Karen Bakker
Karen Bakker
Competition: US & Canada
Karen Bakker is Professor of Geography at the University of British Columbia, where she is an Associate of the Institute for Resources, Environment, and Sustainability.
A political economist and interdisciplinary scholar of environmental issues, she studies some of the most urgent sustainability issues of our time. Her early work focused on water, climate, and the privatization of nature. More recently, she has focused on the implications of digital transformation for environmental governance. She will devote her fellowship year to completing a book exploring how the tools of the Digital Age be might mobilized to address the challenges of the Anthropocene: reaffirming humanity’s relationship with nature and exploring new pathways for environmental conservation, while advancing multi-species socio-ecological justice.

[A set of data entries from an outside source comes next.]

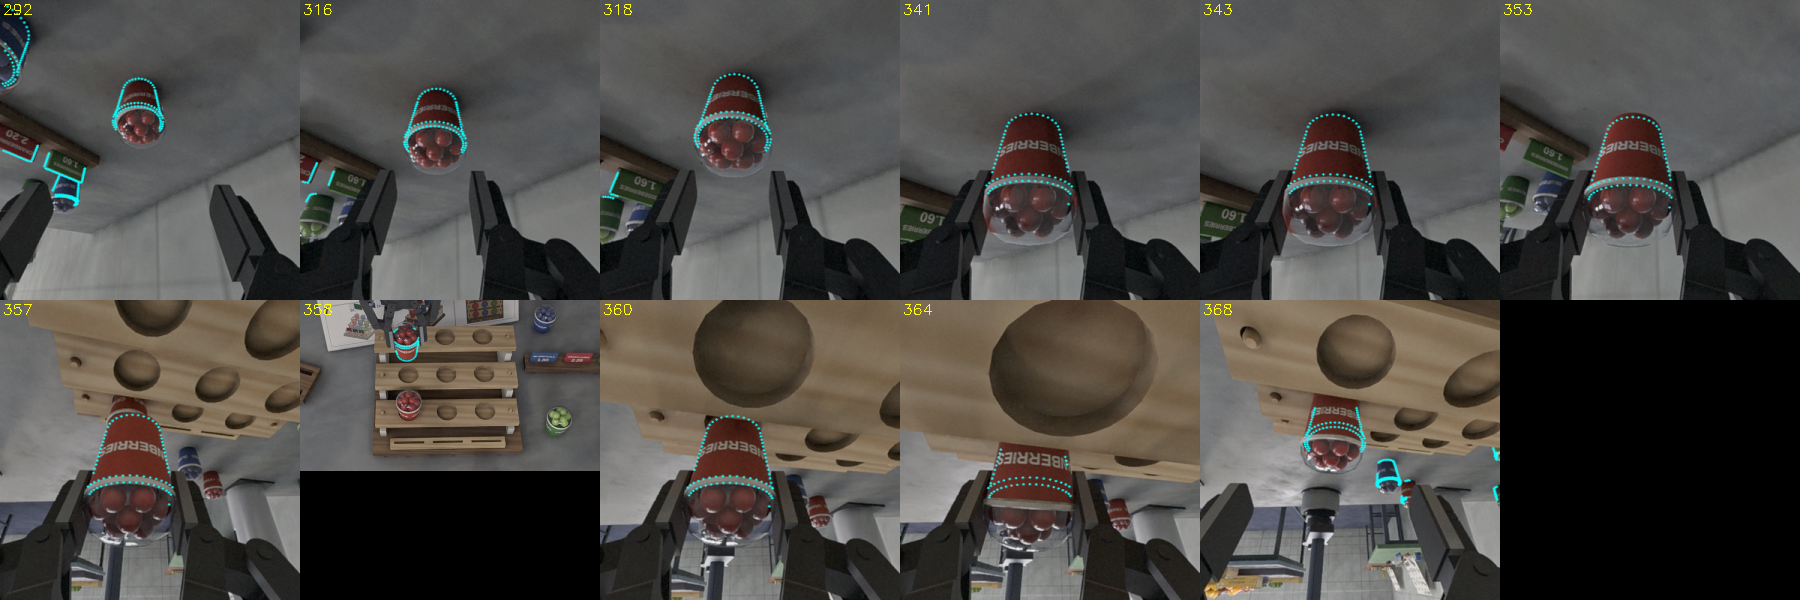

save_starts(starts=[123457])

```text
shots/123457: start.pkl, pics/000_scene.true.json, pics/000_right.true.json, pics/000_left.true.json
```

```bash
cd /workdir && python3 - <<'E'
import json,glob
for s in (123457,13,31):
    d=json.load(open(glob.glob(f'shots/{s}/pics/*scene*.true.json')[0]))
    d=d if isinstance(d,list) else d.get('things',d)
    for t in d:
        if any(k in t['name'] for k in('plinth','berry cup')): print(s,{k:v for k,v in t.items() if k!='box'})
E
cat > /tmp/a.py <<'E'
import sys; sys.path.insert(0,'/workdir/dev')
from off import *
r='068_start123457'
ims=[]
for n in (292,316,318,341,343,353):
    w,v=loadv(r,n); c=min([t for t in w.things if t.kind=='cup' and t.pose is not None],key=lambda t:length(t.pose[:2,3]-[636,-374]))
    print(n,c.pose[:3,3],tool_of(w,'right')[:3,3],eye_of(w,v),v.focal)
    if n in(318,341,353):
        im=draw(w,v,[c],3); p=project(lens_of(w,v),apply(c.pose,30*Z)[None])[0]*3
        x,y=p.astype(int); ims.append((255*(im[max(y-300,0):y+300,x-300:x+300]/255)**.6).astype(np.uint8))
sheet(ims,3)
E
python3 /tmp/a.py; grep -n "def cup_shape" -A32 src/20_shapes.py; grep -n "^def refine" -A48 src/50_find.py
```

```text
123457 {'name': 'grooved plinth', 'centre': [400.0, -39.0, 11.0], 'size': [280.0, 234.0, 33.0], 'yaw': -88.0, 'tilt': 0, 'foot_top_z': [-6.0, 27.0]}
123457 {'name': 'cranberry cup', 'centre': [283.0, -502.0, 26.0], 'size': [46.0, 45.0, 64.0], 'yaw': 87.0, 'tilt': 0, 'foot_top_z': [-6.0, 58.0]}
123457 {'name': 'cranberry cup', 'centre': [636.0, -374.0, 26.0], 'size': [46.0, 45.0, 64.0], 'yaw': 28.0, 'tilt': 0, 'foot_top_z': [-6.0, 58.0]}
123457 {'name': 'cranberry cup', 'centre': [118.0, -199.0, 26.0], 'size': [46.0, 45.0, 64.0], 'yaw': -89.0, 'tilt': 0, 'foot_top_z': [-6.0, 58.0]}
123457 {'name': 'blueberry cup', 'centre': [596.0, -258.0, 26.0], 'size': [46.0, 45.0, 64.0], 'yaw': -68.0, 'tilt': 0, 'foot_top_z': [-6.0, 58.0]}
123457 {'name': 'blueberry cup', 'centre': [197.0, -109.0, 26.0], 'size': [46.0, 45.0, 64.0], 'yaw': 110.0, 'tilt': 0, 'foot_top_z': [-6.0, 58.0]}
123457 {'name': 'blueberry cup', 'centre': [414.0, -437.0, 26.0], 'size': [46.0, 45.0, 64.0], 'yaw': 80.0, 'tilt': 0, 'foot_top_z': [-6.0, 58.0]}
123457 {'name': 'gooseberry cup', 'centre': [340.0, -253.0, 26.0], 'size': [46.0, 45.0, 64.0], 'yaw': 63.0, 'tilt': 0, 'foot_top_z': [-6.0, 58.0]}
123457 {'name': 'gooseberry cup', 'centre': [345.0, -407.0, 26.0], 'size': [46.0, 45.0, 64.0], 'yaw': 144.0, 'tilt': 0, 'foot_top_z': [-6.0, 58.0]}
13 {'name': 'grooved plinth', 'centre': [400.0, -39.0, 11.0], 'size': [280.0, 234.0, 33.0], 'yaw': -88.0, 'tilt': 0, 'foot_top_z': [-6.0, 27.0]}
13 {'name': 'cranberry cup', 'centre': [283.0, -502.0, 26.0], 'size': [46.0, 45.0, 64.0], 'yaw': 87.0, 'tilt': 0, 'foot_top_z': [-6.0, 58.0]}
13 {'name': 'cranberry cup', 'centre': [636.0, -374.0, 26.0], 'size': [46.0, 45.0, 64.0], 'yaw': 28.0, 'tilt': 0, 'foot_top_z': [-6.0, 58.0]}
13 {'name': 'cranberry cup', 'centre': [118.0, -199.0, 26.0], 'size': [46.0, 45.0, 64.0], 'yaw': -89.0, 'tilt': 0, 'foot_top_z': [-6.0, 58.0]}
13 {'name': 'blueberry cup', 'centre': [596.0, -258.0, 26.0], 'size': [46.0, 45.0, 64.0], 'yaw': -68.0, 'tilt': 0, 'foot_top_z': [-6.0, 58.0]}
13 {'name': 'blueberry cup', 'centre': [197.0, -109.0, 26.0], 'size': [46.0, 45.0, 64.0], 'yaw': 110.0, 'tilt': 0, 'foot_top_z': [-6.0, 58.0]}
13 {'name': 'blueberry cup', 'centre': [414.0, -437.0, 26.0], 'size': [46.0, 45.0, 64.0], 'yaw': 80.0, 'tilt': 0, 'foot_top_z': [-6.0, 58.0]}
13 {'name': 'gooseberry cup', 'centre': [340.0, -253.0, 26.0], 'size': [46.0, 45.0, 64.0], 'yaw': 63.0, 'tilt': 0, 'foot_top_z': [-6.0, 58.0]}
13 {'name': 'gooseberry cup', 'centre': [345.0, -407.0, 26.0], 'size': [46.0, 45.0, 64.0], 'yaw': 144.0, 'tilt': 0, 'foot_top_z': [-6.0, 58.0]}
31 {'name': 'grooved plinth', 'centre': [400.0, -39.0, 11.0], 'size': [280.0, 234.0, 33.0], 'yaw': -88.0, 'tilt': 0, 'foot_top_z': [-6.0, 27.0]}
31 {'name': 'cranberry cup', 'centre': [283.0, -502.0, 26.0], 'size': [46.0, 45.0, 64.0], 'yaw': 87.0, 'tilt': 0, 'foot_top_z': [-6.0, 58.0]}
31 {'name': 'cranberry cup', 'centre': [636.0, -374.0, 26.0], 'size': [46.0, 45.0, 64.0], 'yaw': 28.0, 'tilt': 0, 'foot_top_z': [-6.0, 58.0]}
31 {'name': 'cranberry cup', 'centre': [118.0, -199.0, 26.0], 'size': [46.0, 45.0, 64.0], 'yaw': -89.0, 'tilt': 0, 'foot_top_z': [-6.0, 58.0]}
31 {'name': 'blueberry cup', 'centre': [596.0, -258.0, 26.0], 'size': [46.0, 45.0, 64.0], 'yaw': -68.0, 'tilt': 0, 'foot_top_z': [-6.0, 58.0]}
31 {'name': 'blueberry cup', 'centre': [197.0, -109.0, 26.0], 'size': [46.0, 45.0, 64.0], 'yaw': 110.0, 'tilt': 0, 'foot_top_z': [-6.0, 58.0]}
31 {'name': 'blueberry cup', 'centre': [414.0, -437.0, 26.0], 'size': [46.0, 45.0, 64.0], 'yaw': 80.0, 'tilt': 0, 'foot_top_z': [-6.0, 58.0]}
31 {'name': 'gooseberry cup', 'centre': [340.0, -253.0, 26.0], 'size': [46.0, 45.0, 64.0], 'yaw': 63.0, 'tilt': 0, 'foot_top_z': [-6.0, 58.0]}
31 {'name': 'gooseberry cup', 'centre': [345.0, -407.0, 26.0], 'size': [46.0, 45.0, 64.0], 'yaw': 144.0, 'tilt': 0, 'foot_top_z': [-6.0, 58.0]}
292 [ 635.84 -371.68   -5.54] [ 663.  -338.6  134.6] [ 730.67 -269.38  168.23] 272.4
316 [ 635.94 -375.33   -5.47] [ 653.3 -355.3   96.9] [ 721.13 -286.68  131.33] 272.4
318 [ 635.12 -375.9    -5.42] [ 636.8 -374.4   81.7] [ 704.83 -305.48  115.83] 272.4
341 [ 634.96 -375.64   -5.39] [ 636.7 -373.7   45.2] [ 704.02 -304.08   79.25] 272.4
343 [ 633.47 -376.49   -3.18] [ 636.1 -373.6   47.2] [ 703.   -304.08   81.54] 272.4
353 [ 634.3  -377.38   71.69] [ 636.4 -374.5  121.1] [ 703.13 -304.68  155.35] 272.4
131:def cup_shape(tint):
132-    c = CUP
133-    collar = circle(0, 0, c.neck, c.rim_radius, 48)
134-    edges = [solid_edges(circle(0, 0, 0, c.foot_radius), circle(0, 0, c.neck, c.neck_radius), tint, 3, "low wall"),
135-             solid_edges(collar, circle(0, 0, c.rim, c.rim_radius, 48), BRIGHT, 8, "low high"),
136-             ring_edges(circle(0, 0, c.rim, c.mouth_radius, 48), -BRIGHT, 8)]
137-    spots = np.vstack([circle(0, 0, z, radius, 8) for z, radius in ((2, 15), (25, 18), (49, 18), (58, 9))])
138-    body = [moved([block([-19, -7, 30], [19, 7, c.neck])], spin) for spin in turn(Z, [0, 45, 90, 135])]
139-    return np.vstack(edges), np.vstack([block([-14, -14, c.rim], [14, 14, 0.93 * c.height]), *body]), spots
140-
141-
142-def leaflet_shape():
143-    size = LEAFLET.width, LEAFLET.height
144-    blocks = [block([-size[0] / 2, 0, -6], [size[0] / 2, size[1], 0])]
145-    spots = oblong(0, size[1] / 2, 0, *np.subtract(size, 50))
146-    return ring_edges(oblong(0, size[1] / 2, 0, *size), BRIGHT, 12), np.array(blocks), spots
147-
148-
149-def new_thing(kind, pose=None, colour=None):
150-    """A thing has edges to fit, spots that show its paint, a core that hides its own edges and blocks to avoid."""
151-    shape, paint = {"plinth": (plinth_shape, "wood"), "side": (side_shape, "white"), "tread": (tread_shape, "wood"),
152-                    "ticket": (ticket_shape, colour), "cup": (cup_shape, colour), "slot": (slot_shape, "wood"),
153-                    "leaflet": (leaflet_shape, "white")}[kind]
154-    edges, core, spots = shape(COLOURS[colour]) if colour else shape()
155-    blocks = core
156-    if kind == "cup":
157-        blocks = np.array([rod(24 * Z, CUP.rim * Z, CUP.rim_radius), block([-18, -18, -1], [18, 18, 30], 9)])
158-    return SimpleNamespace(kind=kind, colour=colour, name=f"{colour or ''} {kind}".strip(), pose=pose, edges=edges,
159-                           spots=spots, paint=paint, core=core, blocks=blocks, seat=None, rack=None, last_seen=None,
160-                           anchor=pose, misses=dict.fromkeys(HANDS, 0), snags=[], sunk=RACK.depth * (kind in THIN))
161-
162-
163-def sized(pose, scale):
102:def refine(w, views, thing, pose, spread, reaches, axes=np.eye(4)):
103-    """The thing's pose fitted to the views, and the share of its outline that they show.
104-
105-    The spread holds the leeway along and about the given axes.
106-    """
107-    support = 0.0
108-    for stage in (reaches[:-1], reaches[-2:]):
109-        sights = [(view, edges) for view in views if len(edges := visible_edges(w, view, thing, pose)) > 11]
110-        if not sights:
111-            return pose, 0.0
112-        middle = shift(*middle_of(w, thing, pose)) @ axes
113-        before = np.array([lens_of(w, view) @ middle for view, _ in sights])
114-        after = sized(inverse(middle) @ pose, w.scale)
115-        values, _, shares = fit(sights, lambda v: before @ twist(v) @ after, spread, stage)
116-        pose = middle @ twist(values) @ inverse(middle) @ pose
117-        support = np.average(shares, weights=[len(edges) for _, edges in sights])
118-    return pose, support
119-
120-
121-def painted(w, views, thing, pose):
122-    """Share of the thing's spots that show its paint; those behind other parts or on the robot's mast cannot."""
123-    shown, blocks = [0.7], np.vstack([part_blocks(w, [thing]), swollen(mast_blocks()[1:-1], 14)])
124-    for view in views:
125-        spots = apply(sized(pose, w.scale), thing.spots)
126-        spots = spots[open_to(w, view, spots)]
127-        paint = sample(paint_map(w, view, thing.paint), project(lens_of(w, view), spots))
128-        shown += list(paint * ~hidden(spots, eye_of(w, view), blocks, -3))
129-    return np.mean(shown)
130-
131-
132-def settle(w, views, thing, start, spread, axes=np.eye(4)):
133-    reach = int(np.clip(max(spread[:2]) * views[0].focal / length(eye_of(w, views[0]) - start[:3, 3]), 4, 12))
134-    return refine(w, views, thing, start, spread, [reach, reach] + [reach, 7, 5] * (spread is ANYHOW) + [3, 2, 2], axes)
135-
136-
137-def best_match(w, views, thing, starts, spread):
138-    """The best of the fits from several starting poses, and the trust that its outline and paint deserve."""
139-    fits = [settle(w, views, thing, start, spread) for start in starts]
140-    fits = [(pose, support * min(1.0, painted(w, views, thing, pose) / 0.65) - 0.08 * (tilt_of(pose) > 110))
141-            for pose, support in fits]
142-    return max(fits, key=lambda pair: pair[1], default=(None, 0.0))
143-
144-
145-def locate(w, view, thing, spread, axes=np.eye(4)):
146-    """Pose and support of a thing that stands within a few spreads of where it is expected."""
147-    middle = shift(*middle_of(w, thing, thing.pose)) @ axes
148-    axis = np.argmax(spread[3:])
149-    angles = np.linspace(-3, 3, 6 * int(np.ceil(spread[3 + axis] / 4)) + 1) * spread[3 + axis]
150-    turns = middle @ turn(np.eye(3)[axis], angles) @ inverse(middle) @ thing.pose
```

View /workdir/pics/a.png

Karen is the author of seven books, including The Sounds of Life (Princeton), Privatizing Water (Cornell), An Uncooperative Commodity (Oxford) and French Kids Eat Everything (HarperCollins). A member of the Royal Society of Canada’s College of New Scholars, Artists and Scientists, she is the recipient of numerous awards, including an Annenberg Fellowship in Communication (Stanford) and Canada’s Top 40 under 40. A graduate of McMaster University, she earned her PhD from Oxford, where she studied as a Rhodes Scholar.